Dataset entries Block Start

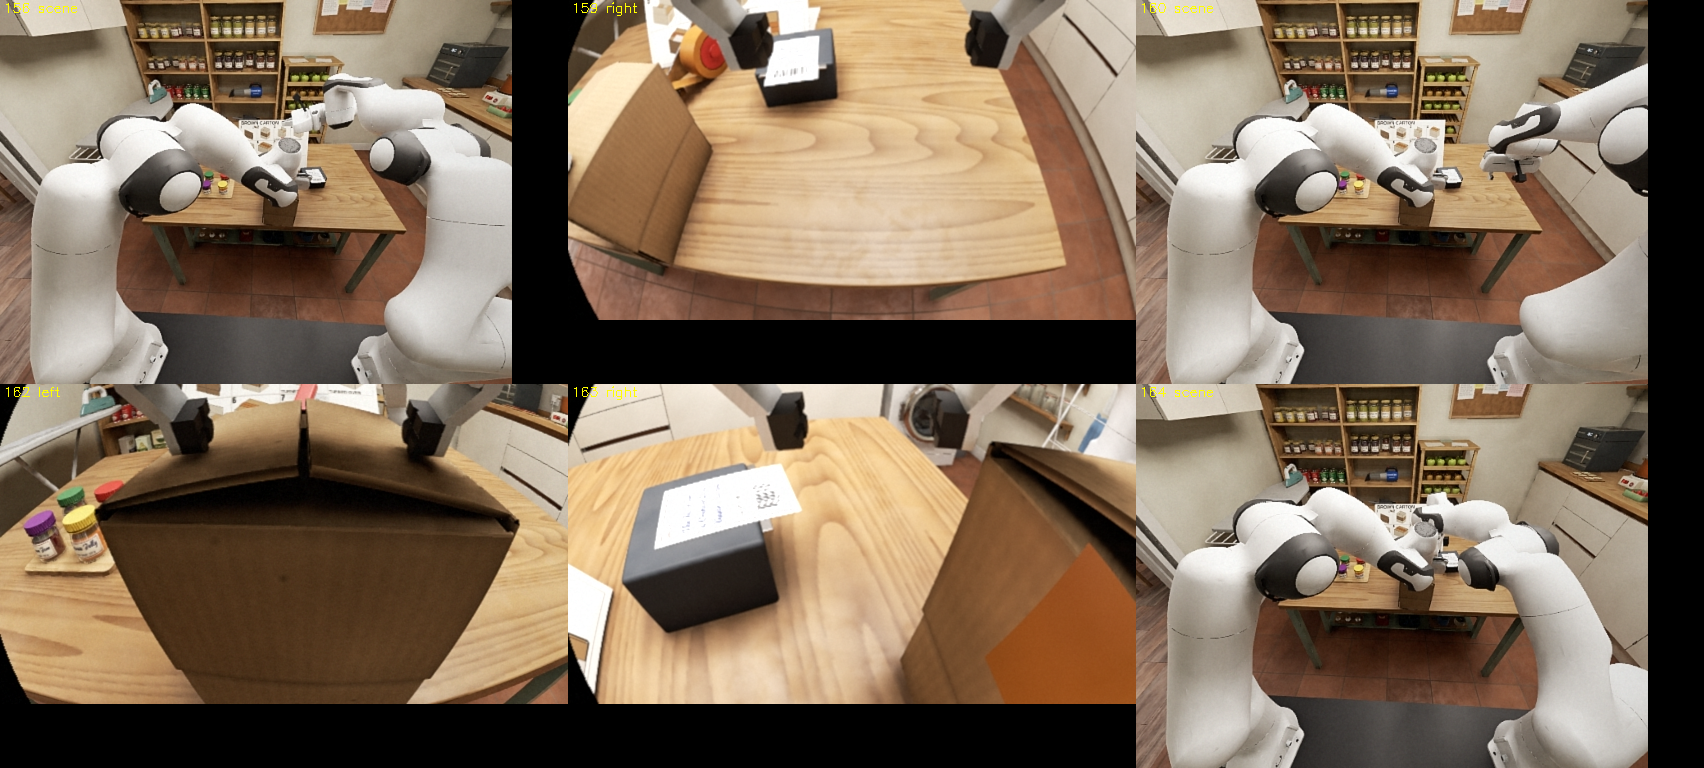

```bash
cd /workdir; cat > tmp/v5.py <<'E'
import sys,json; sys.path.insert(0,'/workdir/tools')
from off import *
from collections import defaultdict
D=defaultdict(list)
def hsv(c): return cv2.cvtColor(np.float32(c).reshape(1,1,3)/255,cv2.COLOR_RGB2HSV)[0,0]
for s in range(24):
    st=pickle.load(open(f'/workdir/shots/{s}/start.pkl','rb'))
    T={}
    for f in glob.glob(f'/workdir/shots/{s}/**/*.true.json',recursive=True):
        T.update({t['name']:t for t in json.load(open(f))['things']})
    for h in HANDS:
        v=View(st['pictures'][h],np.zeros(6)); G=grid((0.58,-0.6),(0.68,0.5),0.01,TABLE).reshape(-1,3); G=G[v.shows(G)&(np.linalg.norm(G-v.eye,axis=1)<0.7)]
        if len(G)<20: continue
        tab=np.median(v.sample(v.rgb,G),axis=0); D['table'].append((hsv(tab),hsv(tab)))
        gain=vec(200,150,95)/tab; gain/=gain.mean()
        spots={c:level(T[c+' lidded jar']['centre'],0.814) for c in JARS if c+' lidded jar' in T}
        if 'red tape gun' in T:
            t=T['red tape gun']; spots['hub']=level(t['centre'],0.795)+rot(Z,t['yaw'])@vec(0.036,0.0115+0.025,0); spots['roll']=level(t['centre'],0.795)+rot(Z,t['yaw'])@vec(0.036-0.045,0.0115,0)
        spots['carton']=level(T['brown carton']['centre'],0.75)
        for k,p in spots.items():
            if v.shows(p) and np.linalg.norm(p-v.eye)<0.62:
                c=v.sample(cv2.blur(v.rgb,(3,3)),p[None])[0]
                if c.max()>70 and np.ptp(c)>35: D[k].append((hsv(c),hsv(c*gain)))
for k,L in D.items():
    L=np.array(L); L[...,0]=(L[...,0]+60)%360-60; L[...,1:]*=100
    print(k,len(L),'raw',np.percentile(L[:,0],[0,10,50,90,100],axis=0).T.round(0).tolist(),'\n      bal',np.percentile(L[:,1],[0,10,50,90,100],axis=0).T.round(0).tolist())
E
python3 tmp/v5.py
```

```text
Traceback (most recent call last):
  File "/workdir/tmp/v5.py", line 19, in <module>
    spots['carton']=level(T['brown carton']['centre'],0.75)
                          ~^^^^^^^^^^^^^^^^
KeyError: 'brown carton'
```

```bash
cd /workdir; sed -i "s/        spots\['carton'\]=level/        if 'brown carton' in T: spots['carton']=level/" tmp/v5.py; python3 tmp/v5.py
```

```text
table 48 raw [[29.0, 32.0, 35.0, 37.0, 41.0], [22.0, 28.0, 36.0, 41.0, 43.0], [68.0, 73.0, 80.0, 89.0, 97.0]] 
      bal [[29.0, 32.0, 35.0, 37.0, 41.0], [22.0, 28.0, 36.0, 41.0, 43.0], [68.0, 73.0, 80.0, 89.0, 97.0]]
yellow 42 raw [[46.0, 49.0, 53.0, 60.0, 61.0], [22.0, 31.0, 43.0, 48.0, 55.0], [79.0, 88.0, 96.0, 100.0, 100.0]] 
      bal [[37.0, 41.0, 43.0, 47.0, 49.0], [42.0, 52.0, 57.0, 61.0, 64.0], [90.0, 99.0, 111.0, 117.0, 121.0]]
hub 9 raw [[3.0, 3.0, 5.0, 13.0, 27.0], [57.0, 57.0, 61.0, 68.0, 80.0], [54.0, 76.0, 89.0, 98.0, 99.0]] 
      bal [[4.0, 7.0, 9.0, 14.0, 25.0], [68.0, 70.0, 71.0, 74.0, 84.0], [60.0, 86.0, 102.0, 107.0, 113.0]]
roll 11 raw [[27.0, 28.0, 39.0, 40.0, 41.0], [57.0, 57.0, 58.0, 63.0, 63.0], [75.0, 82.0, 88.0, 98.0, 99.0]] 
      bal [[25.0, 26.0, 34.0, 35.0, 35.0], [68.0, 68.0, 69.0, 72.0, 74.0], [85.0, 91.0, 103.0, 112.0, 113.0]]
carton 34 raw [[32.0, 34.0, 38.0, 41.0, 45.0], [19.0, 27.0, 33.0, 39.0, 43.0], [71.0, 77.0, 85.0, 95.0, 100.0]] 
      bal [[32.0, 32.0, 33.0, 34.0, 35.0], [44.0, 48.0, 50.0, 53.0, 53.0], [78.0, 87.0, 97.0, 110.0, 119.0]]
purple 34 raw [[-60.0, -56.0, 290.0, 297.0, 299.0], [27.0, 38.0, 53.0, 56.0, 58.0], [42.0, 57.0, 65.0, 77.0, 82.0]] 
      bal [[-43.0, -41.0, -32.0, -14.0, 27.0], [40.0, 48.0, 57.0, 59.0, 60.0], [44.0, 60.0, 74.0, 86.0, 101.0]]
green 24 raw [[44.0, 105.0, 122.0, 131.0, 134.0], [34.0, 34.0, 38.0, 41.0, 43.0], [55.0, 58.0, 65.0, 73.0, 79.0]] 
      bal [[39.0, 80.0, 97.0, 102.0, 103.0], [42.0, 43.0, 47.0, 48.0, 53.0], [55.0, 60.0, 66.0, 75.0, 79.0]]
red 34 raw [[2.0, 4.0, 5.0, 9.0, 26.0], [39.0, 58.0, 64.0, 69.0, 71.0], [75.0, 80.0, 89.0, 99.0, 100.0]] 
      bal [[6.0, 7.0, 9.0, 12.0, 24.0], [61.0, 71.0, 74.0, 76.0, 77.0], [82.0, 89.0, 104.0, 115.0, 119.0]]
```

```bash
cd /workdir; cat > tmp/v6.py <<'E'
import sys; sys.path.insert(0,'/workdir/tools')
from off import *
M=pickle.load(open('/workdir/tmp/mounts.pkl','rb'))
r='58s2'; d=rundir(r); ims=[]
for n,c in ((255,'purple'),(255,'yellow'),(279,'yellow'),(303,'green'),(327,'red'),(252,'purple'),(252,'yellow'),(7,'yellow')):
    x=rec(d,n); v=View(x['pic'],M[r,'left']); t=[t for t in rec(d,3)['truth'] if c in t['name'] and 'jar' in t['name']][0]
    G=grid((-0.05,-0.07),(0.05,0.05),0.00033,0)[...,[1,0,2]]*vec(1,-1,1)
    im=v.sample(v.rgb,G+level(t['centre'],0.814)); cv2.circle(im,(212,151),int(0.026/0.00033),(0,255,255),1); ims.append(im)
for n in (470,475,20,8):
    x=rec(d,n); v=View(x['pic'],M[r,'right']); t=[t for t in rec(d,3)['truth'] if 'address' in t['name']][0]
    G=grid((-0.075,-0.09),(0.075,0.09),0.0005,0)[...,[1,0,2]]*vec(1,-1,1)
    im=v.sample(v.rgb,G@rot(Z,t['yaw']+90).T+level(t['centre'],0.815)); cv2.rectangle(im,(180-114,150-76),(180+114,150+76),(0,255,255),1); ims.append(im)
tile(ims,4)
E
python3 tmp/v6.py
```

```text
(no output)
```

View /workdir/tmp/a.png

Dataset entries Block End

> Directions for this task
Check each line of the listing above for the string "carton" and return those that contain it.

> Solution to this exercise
        spots['carton']=level(T['brown carton']['centre'],0.75)
    spots['carton']=level(T['brown carton']['centre'],0.75)
KeyError: 'brown carton'
cd /workdir; sed -i "s/        spots\['carton'\]=level/        if 'brown carton' in T: spots['carton']=level/" tmp/v5.py; python3 tmp/v5.py
carton 34 raw [[32.0, 34.0, 38.0, 41.0, 45.0], [19.0, 27.0, 33.0, 39.0, 43.0], [71.0, 77.0, 85.0, 95.0, 100.0]] 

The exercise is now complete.